Faschismus

F

Der Faschismus (von lateinisch fasces bzw. italienisch fascio, "Rutenbündel") ist eine politische Bewegung, die gegen Ende des Ersten Weltkriegs in Italien entstand und sich u.a. auf agrarrevolutionäre Vereinigungen von Landarbeitern berief, die sich bereits Ende des 19. Jahrhunderts gebildet hatten und selbst fasci rivoluzionari nannten. Der einstige Marxist Benito Mussolini nahm den Ausdruck fascio auf und gründete 1919 in Mailand mit einigen Gefährten den ersten fascio di combattimento (Kampfbund).

Die faschistische Bewegung, die sich von allem Anfang an auch als Gegenkraft zum italienischen Kommunismus verstand, war trotz ihres national- und sozialrevolutionären Gehabes in ihren Zielen stets totalitär, antiliberal, antidemokratisch und antiparlamentarisch. Sie vertrat einen extremen Nationalismus, dem sich das Individuum bedingungslos unterzuordnen hatte, verfolgte expansionistische Ziele, und ihre Strukturen waren autoritär und hierarchisch (Führerprinzip).

1921 bildete sich aus Mussolinis Kampfbund der "Partito Nazionale Fascista" (PNF); innerhalb des PNF organisierte sich der Wehrverband der berüchtigten "Schwarzhemden", deren Mitglieder die Straßen terrorisierten und politische Gegner sowie Abweichler gewaltsam verfolgten.

Nach dem Vorbild Mussolinis, der im Oktober 1922 die Macht in Italien übernahm, bildeten sich faschistische Bewegungen und Parteien in zahlreichen europäischen Ländern – in Spanien die "Falange", in Rumänien die "Eiserne Garde", in Kroatien die "Ustaschi", in Ungarn die "Pfeilkreuzler"; faschistische Gruppierungen entstanden auch in Frankreich, Portugal, Belgien, den Niederlanden, Großbritannien und selbst in der Schweiz und in Skandinavien.

Der italienische Faschismus beeinflusste auch große Teile der österreichischen Heimwehren, die sich allerdings zusätzlich durch ihren betont katholischen Klerikalismus auszeichneten.
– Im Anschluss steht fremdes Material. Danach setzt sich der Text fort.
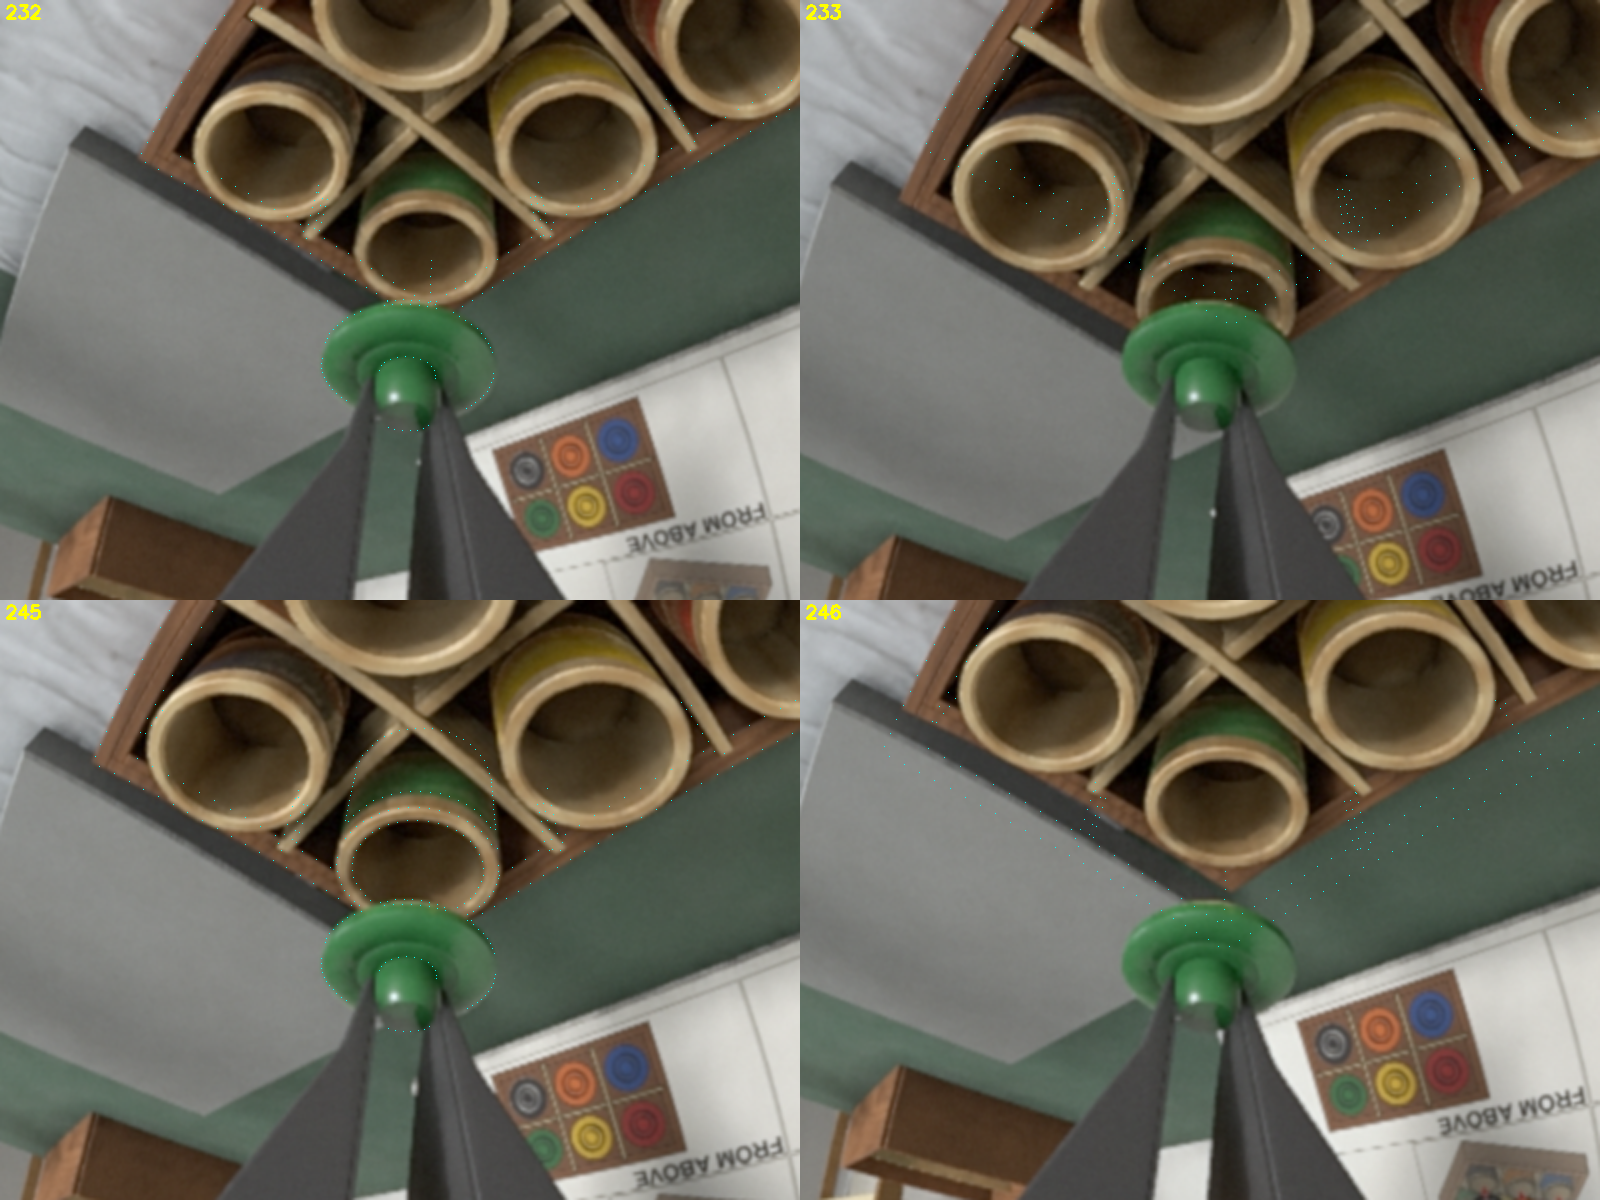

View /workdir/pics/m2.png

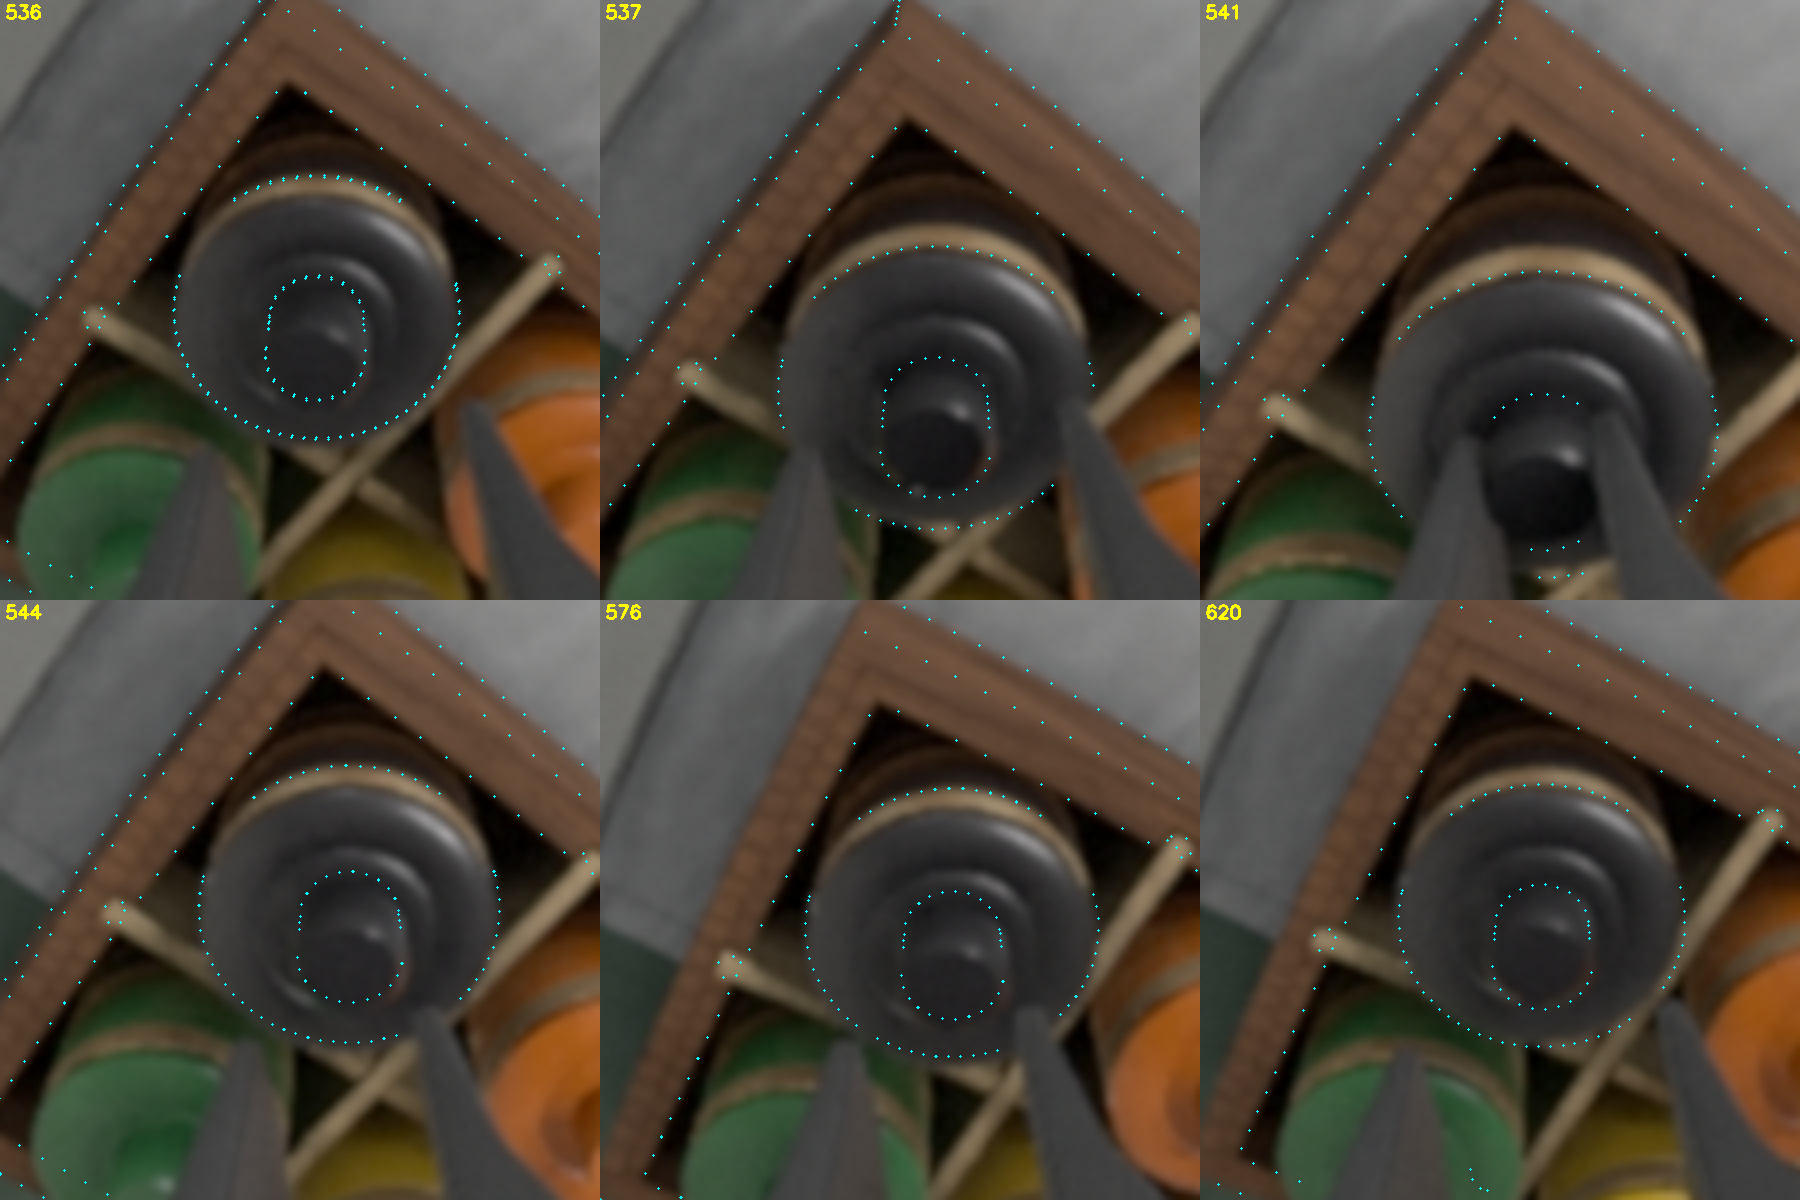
Die Politik von Engelbert Dollfuß, die seit 1933 auf eine systematische Ausschaltung der Demokratie und auf die Errichtung eines "ständischen" Staatsgefüges jenseits von Klassengegensätzen hinauslief, wird zumeist als österreichische klerikale Spielart des Faschismus (Austrofaschismus) bezeichnet.

Der deutsche Nationalsozialismus teilte zwar viele Merkmale der faschistischen Bewegung (insbesondere das Führerprinzip), unterschied sich aber v.a. in seinem obsessiven Antisemitismus, der über die anfängliche Entrechtung der Juden schließlich in deren systematische Vernichtung (Genozid) mündete, wesentlich vom italienischen Faschismus, der im Prinzip an der Monarchie und der Verbundenheit zur katholischen Kirche und deren Werten festhielt.

Auch nach 1945 gab es, v.a. in Mittel- und Südamerika, diktatorische Regime mit gewissen faschistoiden Merkmalen. Ideologisch am engsten mit dem Faschismus verwandt war dabei der argentinische "Peronismus".

In der Studentenbewegung der 1960er Jahre kam es zu einer intensiven theoretischen Auseinandersetzung mit dem Faschismusbegriff, der allerdings nicht selten inflationär zur Verunglimpfung aller politischen Gegner missbraucht wurde. Ein neueres Phänomen ist die Gruppe der sogenannten "Identitären" – die Identitäre Bewegung Österreichs wurde 2012 gegründet –, laut Dokumentationsarchiv des Österreichischen Widerstandes handelt es sich bei der IBÖ um eine rechtsextreme Jugendorganisation mit vielfältigen faschistischen Anklängen in Theorie, Ästhetik, Rhetorik und Stil.

Literatur: Claus-Ekkehard Bärsch, Die politische Religion des Nationalsozialismus, 1998; Wolfgang Benz, Hermann Graml, Hermann Weiß, Enzyklopädie des Nationalsozialismus, 1997; Christof Dipper, Rainer Hudemann, Jens Petersen (Hrsg.), Faschismus und Faschismen im Vergleich, 1993; Roger Griffin, Fascism, 3 Bde., 2004; Reinhard Kühnl, Faschismustheorien. Ein Leitfaden, 1990; Ernst Nolte, Der Faschismus in seiner Epoche, 1963; Stanley Payne, Geschichte des Faschismus. Aufstieg und Fall einer europäischen Bewegung, 2001; Richard Saage, Faschismustheorien, 1997; Wolfgang Wippermann, Faschismustheorien. Die Entwicklung der Diskussion von den Anfängen bis heute, 1997.